The corporate didn’t disclose its corporate value, nevertheless it was reported that it had already surpassed $1 billion when it attracted $100 million in investment in July.

Professor Lee disclosed specific information in regards to the company on at the present time. He explained that the goal is to develop spatial intelligence that understands and judges the actual world and to construct LWM.

“The present LLM generates text and pictures, while the LWM focuses on the power to reason about how the 3D world works,” said Professor Lee. This spatial intelligence “may be utilized in augmented reality (AR) and virtual reality (AR), in addition to robotics.”

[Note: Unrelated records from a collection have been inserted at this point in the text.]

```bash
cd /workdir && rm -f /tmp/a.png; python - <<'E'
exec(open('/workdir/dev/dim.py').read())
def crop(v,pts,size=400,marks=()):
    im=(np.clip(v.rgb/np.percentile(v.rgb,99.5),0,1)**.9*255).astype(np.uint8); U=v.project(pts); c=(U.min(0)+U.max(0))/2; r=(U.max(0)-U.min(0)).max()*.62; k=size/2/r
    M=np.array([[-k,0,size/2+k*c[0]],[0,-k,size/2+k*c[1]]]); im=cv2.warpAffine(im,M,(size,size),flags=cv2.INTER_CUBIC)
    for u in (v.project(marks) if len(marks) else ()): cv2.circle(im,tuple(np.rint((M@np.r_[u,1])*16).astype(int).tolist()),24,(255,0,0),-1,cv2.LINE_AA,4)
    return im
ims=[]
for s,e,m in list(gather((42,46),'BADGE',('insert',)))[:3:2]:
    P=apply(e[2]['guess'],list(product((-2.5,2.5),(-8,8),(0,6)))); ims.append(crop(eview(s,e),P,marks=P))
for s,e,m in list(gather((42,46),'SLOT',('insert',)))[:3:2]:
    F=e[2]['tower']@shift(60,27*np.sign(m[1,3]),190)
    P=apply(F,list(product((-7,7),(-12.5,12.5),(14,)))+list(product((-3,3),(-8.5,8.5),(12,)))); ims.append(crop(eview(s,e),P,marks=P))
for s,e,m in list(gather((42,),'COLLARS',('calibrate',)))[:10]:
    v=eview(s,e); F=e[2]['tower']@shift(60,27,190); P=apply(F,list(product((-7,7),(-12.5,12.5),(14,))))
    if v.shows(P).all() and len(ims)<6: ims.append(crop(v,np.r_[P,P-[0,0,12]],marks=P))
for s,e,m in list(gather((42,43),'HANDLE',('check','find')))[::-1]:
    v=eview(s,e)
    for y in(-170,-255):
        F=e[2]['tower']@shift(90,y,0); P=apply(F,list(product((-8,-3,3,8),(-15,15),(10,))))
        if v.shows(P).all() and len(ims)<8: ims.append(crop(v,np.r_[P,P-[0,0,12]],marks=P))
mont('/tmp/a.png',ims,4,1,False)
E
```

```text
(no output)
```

“Images and videos from generative AI models which have emerged thus far don’t adequately convey a way of how the 3D world is constructed,” he points out. But spatial intelligence could enable broader reasoning abilities, which could help avoid hallucinations like counting fingers incorrectly, he explains.

(Photo = World Labs)
(Photo = World Labs)

AI that understands the physical world can also be a key research area for major AI firms. Overcoming the restrictions of LLM, which only learns in regards to the world through text, and acquiring knowledge of space through vision like humans is known as one solution to achieve artificial general intelligence (AGI).

Because of this, firms aiming for AGI, including Meta, Google, OpenAI, and xAI, are all specializing in this field.

Professor Lee said that the model can be built using images and artificial data, and the identical transformer-based architecture because the LLM. Nonetheless, the transformer is just not all the pieces, and other elements can be integrated, he said.

“If we wish to advance AI beyond its current capabilities, we want greater than AI that may see and talk. We would like AI that may do things directly,” he said, emphasizing that “spatial intelligence can be the following standard that can change the direction of AI.”

Meanwhile, Worldlab has been joined by AI veterans Justin Johnson, Christopher Lessner, and Ben Mildenhall as co-founders, and currently has 20 employees.

Professor Lee, who led the birth of vision AI by constructing ‘ImageNet’ in 2010, is named the ‘godmother of AI’. While conducting research at WorldLabs, he can even work at Stanford University’s Human-Centered AI Research Institute.